Untitled Document


SECURITIES AND EXCHANGE COMMISSION

Washington, D.C. 20549
 

 
FORM 6-K
 
Report of Foreign Private Issuer
Pursuant to Rule 13a-16 or 15d-16 of the
Securities Exchange Act of 1934
 
For the month of February, 2005

Commission File Number 1-14493
 

 
TELESP CELULAR PARTICIPAÇÕES S.A.
(Exact name of registrant as specified in its charter)
 

Telesp Cellular Holding Company
(Translation of Registrant's name into English)
 

Av. Roque Petroni Jr., no.1464, 6th floor – part, "B"building
04707-000 - São Paulo, SP
Federative Republic of Brazil
(Address of principal executive office)
 

Indicate by check mark whether the registrant files or will file annual reports under cover Form 20-F or Form 40-F. 

Form 20-F ___X___ Form 40-F _______

 Indicate by check mark whether the registrant by furnishing the information contained in this Form is also thereby furnishing the information to the Commission pursuant to Rule 12g3-2(b) under the Securities Exchange Act of 1934.  

Yes _______ No ___X____


TELESP CELULAR PARTICIPAÇÕES S.A.
CNPJ/MF nº 02.558.074/0001-73 - NIRE 35.3.001.587.9-2
Publicly Held Company

Annual and Special General Meetings
Call Notice

The shareholders are hereby called to attend the Annual and Special General Meetings of the company to be held at 2:00 p.m. on April 1, 2005, at the Company's registered office, Av. Roque Petroni Junior, 1464 – térreo (Auditório), Morumbi, in the Capital of the State of São Paulo, in order to resolve on the following agenda:

Annual General Meeting : (1) Receive the accounts from Directors; review, discuss and vote on the company's financial statements for the fiscal year ended 12. 31.2004; (2) Elect the members of the Company´s Audit Committee and; (3) Establish the annual overall remuneration of directors and the individual remuneration of the members of the Audit Committee.

Special Meeting : resolve on the following proposals of the Board of Directors: (1) ratify the wording of article 5 of the Bylaws , suggested by the Board of Directors in the meeting held on 01.07.2005, when the increase in the company's capital stock company has been confirmed; (2) proceed to the reverse split of 1,582,563,526,803 book-entry nominative shares, with no par value, of which 552.896.931.154 are common shares and 1.029.666.595.649 are preferred shares, representative of the capital stock, in the proportion of two thousand and five hundred (2,500) shares to one (1) share of the respective types, by converting such shares into 633,025,410 book-entry nominative shares, with no par value, of which 221,158,772 are common shares and 411,866,638 are preferred shares, in accordance with that provided for in Article 12 of Law 6404/76, upon the consequent amendment of article 5 of the Bylaws; (3) as a result of the proposed reverse split, amend article 4 of the Bylaws of Incorporation, as to the limit of the authorized capital, changing such limit from up to one trillion and eight hundred billion (1,800,000,000,000) shares, to seven hundred and twenty million (720,000,000) shares.

GENERAL INSTRUCTIONS

a) The proxies shall be deposited at the registered office, Av.
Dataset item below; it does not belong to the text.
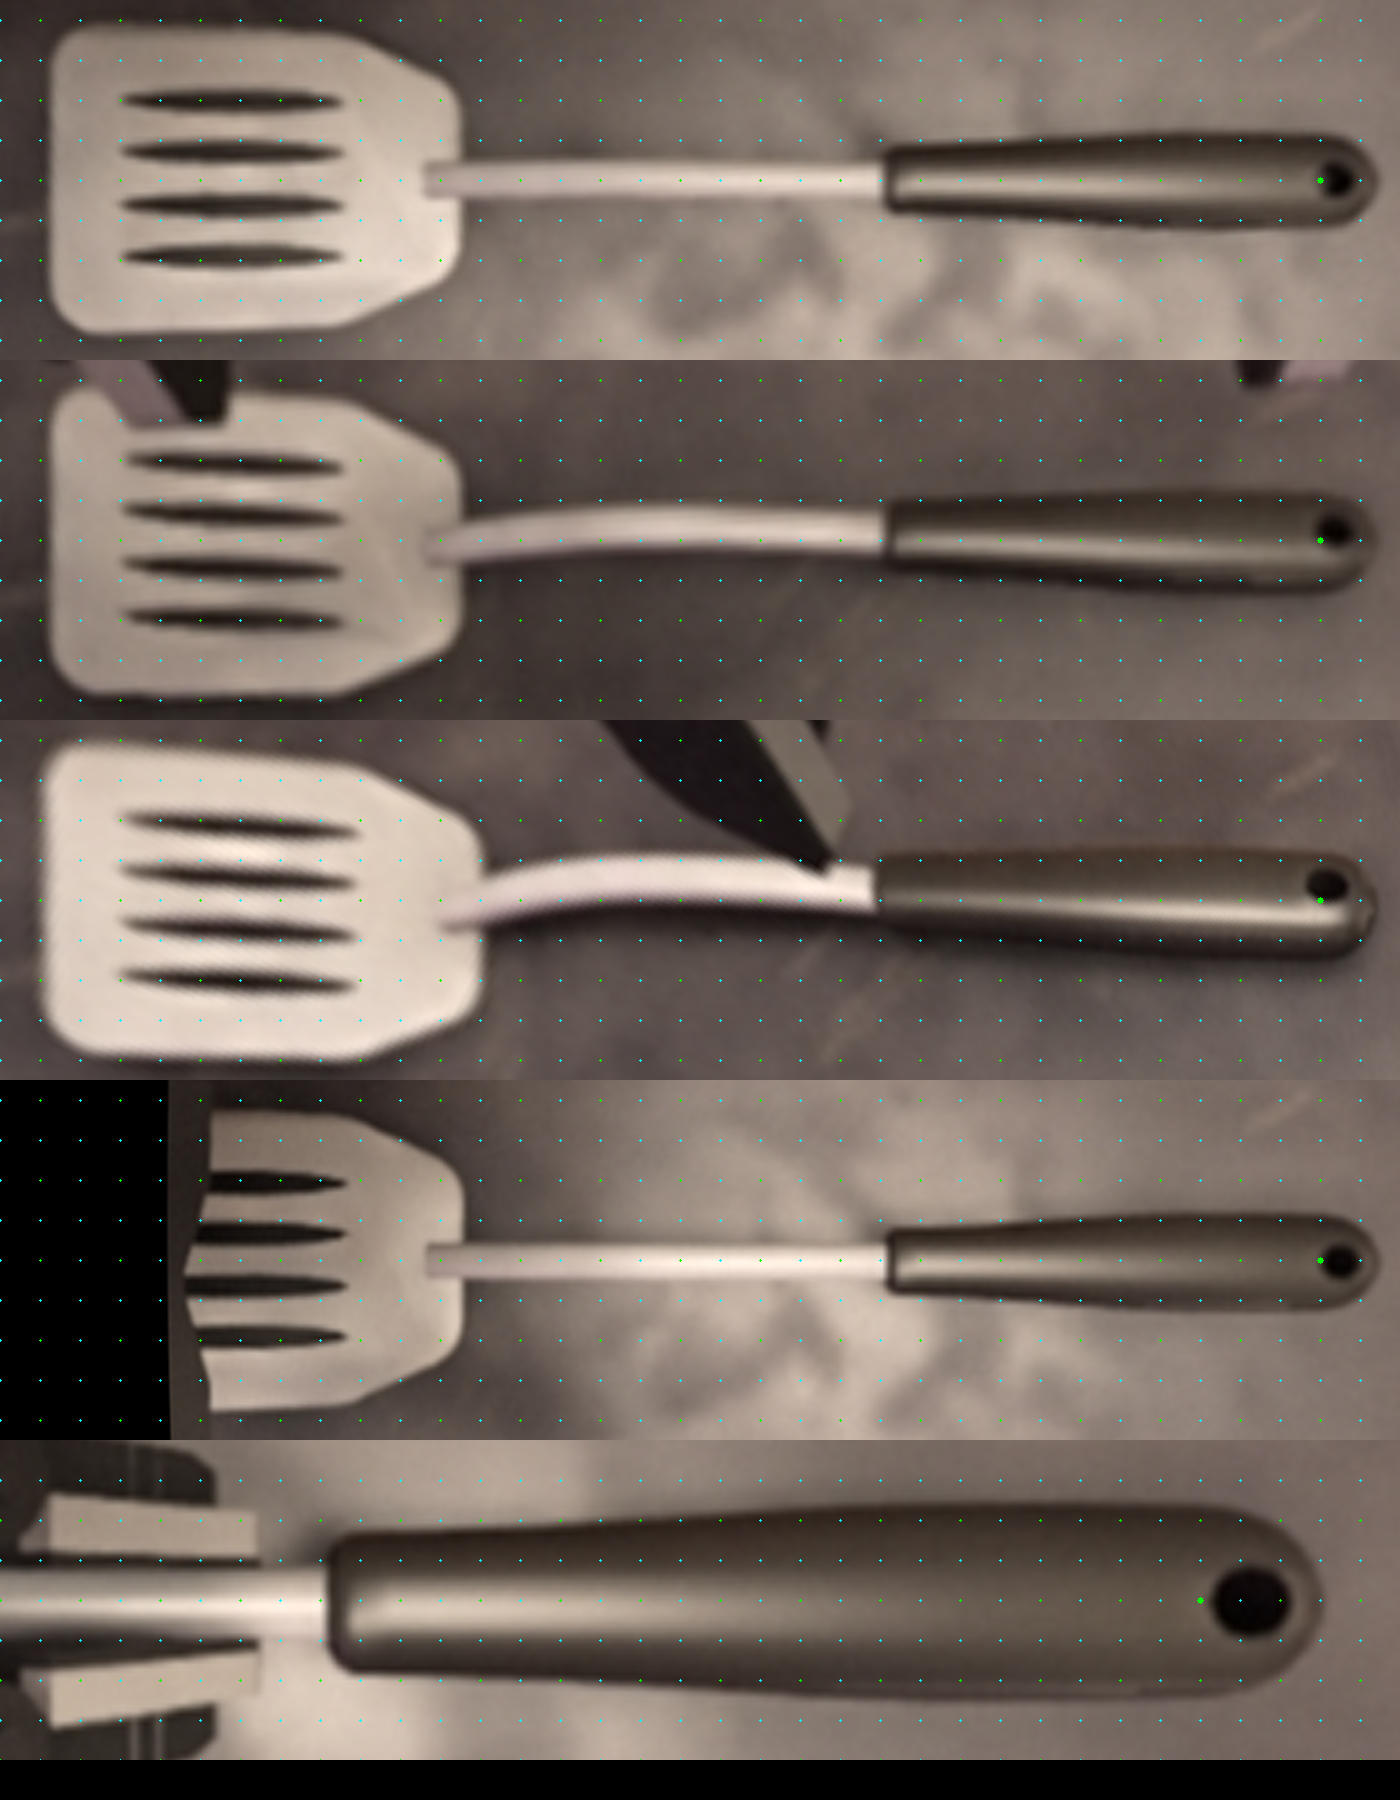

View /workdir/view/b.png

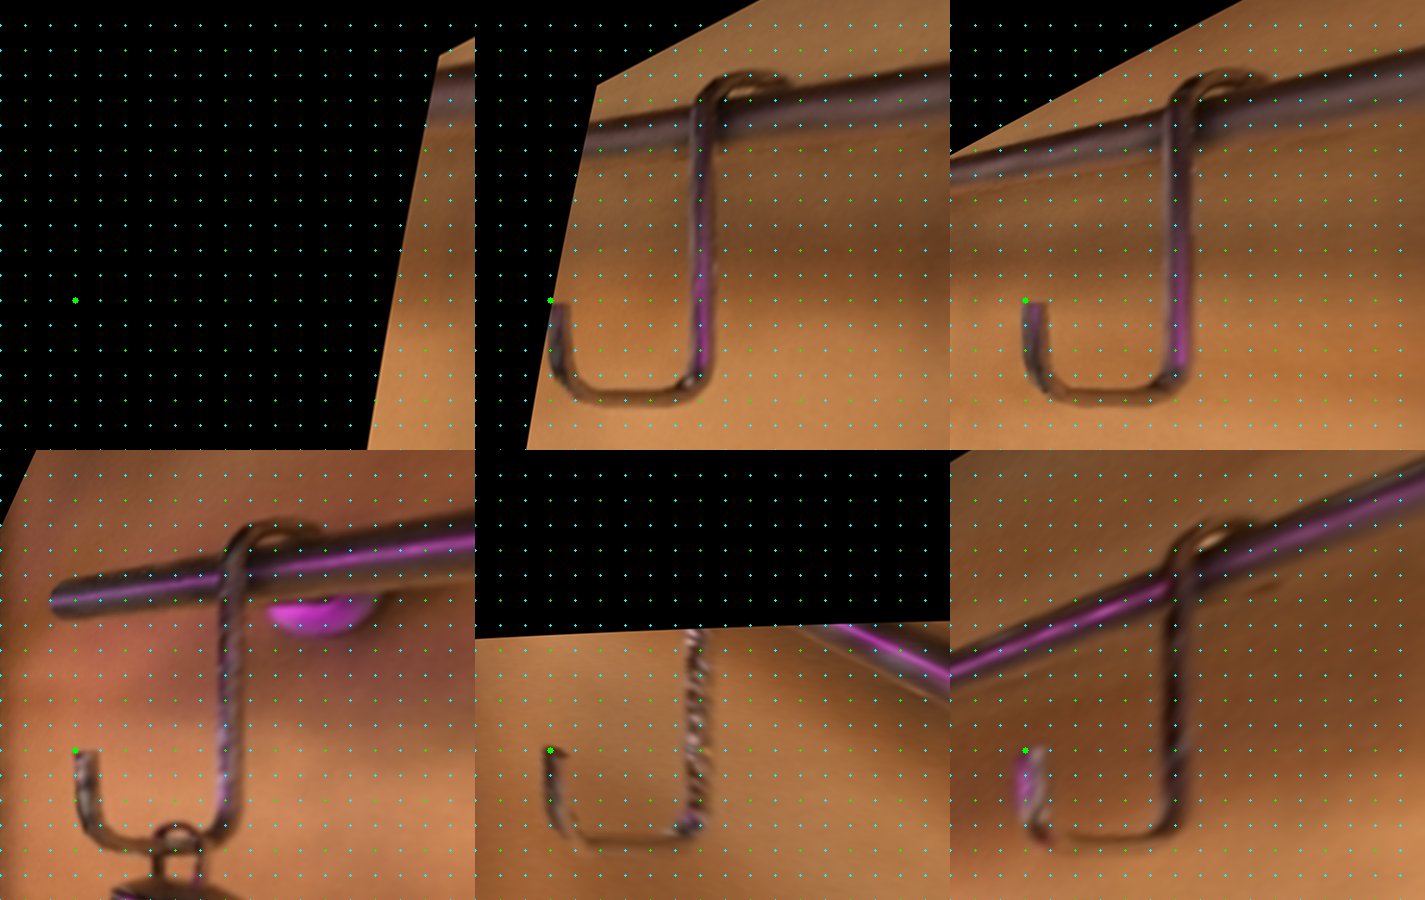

Roque Petroni Junior, 1464, lado B, 3º andar, Assessoria Jurídica, up to 48 hours before the Meeting;

b) The shareholders who take part in the Fungible Custody of Nominative Shares of Stock Exchanges and wish to attend the Meeting, shall present a report issued up to 48 hours before the Meeting, showing their respective ownership interest.

c) The documents and proposals are available to the shareholders at the address mentioned in item "a". Such documents and proposals can be displayed in the Investor Relations' website www.vivo.com.br/ri and in BOVESPA's website www.bovespa.com.br of.

São Paulo, February 22, 2005.

Felix Pablo Ivorra Cano
Chairman of the Board of Directors


SIGNATURE

 
 
Pursuant to the requirements of the Securities Exchange Act of 1934, the registrant has duly caused this report to be signed on its behalf by the undersigned, thereunto duly authorized.

Date: February 25, 2005

 
TELESP CELULAR PARTICIPAÇÕES S.A.
By:
/S/  Arcadio Luis Martinez Garcia

 
Arcadio Luis Martinez Garcia
Investor Relations Officer
 

 

 
FORWARD-LOOKING STATEMENTS

This press release may contain forward-looking statements. These statements are statements that are not historical facts, and are based on management's current view and estimates of future economic circumstances, industry conditions, company performance and financial results. The words "anticipates", "believes", "estimates", "expects", "plans" and similar expressions, as they relate to the company, are intended to identify forward-looking statements. Statements regarding the declaration or payment of dividends, the implementation of principal operating and financing strategies and capital expenditure plans, the direction of future operations and the factors or trends affecting financial condition, liquidity or results of operations are examples of forward-looking statements. Such statements reflect the current views of management and are subject to a number of risks and uncertainties. There is no guarantee that the expected events, trends or results will actually occur. The statements are based on many assumptions and factors, including general economic and market conditions, industry conditions, and operating factors. Any changes in such assumptions or factors could cause actual results to differ materially from current expectations.